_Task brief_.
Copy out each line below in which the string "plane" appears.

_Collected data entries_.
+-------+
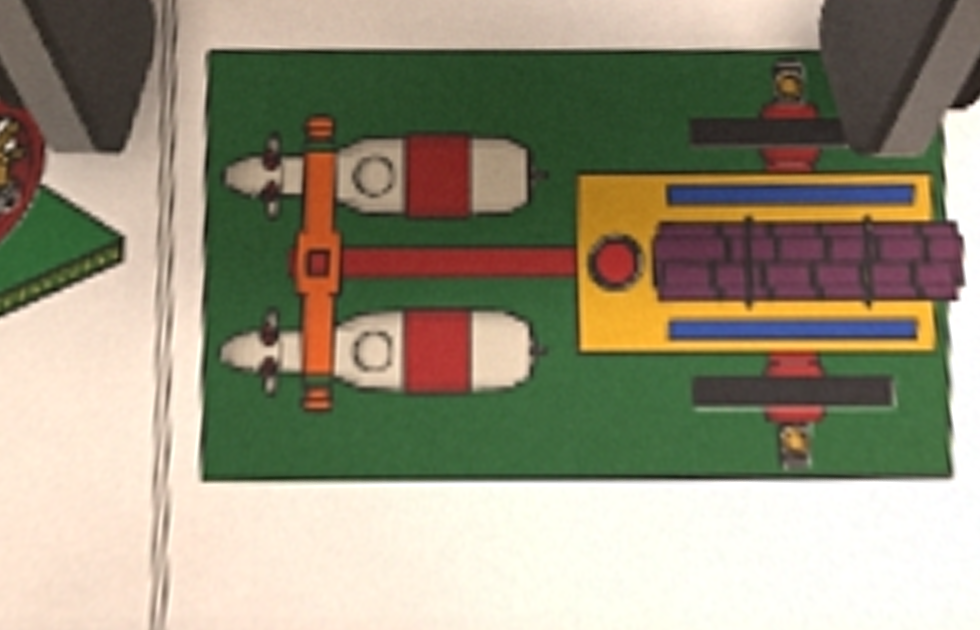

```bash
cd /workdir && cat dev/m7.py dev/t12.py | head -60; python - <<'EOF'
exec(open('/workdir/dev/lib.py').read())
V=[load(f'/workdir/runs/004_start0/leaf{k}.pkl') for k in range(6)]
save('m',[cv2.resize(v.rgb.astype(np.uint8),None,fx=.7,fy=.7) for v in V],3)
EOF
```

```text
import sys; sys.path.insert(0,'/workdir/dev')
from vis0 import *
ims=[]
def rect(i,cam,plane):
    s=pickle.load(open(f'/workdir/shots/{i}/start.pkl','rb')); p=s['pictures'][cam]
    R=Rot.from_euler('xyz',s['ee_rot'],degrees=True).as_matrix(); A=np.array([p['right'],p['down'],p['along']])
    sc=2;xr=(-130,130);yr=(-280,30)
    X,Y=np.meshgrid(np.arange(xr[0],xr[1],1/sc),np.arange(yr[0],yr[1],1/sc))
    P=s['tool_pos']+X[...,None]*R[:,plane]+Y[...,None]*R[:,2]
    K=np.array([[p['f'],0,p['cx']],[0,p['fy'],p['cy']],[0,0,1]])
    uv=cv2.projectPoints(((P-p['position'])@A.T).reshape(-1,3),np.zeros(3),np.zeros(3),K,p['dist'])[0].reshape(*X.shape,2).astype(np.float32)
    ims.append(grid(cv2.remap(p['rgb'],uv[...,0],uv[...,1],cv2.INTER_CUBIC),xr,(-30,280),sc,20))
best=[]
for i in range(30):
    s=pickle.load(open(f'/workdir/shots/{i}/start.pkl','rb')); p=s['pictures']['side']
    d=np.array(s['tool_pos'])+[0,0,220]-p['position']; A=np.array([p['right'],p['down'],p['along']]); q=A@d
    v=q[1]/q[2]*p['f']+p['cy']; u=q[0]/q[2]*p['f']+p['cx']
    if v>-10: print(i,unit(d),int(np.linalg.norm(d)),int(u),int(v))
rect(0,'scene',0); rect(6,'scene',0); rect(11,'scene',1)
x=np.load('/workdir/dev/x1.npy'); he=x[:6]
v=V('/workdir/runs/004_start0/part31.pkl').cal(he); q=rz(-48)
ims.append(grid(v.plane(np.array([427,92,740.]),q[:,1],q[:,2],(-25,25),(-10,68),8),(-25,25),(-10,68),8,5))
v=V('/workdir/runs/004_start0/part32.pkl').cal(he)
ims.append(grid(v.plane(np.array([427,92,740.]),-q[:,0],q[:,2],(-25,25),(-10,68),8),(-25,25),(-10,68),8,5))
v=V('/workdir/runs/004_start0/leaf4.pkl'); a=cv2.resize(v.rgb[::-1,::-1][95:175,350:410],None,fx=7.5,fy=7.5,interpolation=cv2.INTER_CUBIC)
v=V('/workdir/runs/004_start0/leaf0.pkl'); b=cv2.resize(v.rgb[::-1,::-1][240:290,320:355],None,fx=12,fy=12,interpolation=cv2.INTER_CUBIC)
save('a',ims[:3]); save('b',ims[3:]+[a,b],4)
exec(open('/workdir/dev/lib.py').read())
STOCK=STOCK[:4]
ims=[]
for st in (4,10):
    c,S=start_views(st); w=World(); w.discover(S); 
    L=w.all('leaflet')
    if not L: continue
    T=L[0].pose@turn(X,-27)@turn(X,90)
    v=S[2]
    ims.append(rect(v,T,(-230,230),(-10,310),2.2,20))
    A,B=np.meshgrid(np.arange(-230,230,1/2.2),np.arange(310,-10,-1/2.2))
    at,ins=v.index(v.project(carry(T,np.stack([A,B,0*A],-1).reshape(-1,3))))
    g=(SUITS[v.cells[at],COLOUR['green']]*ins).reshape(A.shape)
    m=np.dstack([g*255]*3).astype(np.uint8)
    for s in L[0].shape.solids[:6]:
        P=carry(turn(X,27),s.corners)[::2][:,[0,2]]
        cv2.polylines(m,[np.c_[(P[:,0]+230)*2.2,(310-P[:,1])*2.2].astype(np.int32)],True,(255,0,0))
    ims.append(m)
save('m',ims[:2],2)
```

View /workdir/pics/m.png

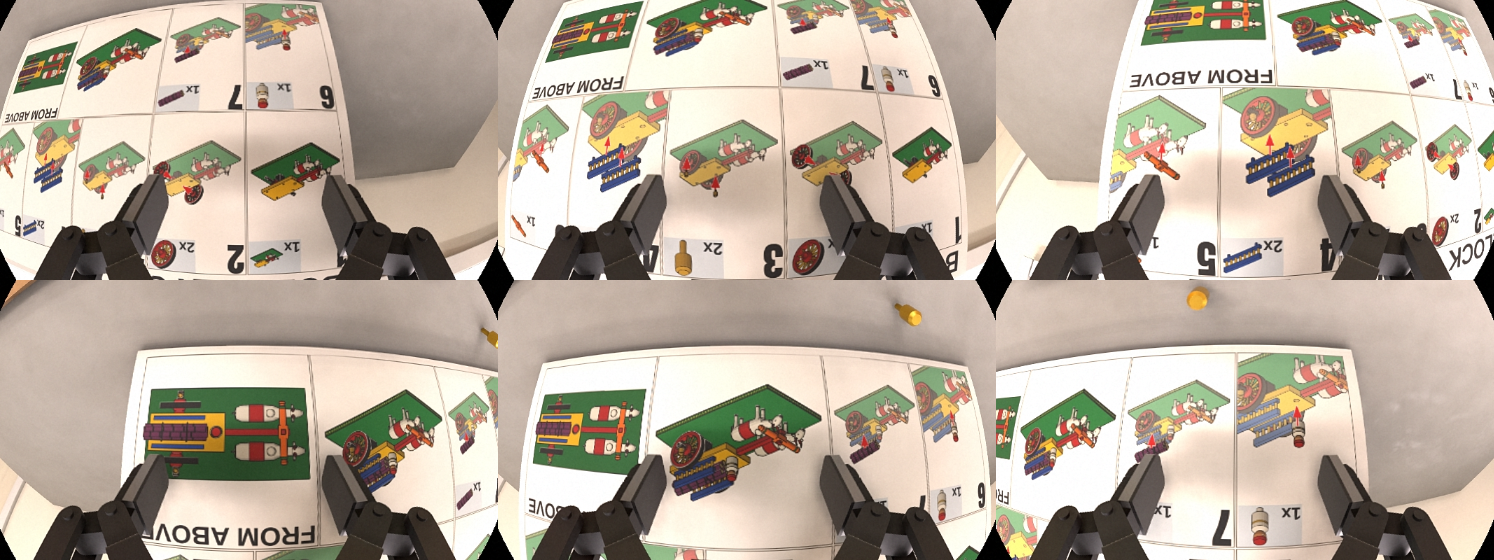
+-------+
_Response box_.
def rect(i,cam,plane):
    P=s['tool_pos']+X[...,None]*R[:,plane]+Y[...,None]*R[:,2]
ims.append(grid(v.plane(np.array([427,92,740.]),q[:,1],q[:,2],(-25,25),(-10,68),8),(-25,25),(-10,68),8,5))
ims.append(grid(v.plane(np.array([427,92,740.]),-q[:,0],q[:,2],(-25,25),(-10,68),8),(-25,25),(-10,68),8,5))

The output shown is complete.